John Tyndall - Alpine Mountaineering and Glaciology

Alpine Mountaineering and Glaciology

Tyndall visited the Alps mountains in 1856 for scientific reasons and ended up becoming a pioneering mountain climber. He visited the Alps almost every summer from 1856 onward, was a member of the very first mountain-climbing team to reach the top of the Weisshorn (1861), and lead of one of the early teams to reach the top of the Matterhorn (1868). He is one the names associated with the "golden age of Alpinism", i.e. the mid-Victorian years when the more difficult of the Alpine peaks were summited for the first time.

In the Alps, Tyndall studied glaciers, and especially glacier motion. His explanation of glacial flow brought him into dispute with others, particularly James David Forbes. Much of the early scientific work had been done by Forbes, but Forbes at that time didn't know of the phenomenon of Regelation which was discovered a little later by Michael Faraday. Regelation played a key role in Tyndall's explanation. Forbes didn't see regelation in the same way at all. Complicating their debate, a disagreement arose publicly over who deserved to get investigator credit for what. Articulate friends of Forbes, as well as Forbes himself, thought that Forbes should get the credit for most of the good science, whereas Tyndall thought the credit should be distributed more widely.

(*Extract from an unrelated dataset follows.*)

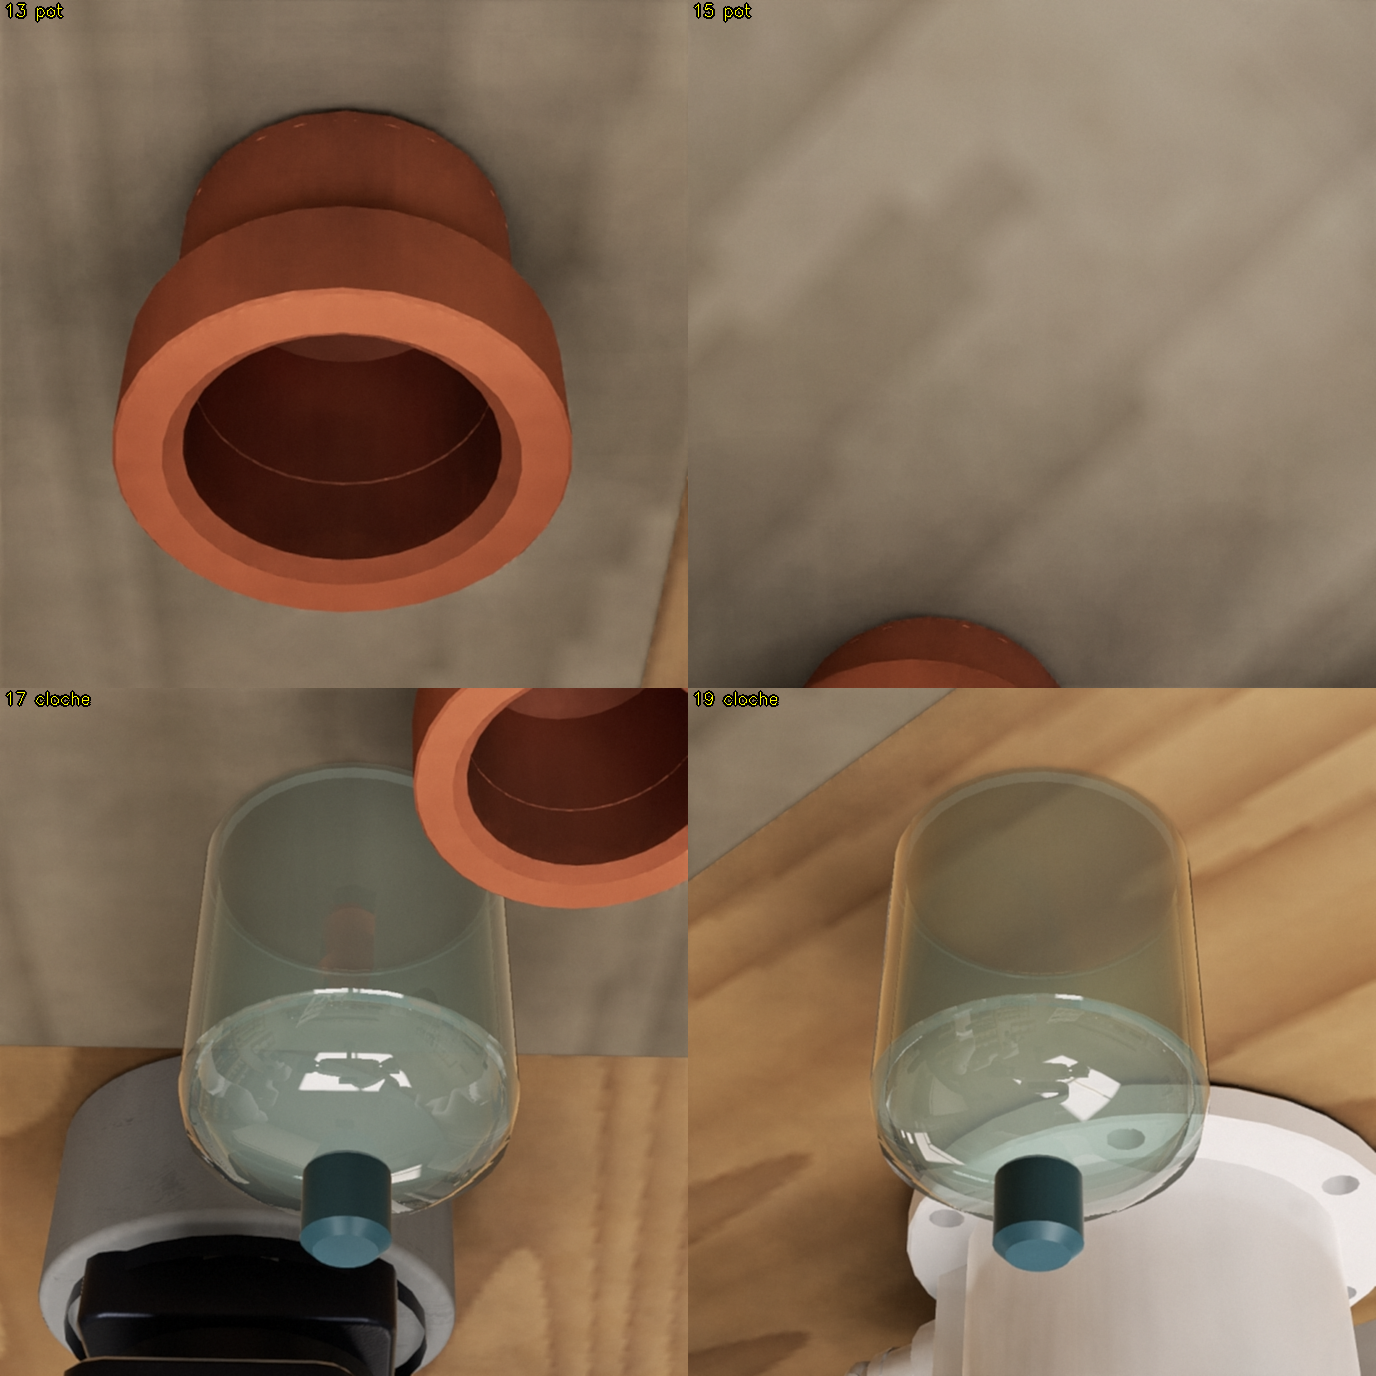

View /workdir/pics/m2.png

Tyndall commented: "The idea of semi-fluid motion belongs entirely to Louis Rendu; the proof of the quicker central flow belongs in part to Rendu, but almost wholly to Louis Agassiz and Forbes; the proof of the retardation of the bed belongs to Forbes alone; while the discovery of the locus of the point of maximum motion belongs, I suppose, to me." When Forbes and Tyndall were in the grave, their disagreement was continued by their respective official biographers. Everyone tried to be reasonable, but agreement wasn't attained. More disappointingly, aspects of glacier motion remained not understood or not proved.

Tyndall Glacier located in Chile and Tyndall Glacier in Colorado were named after John Tyndall, as is Mount Tyndall in California and Mount Tyndall in Tasmania.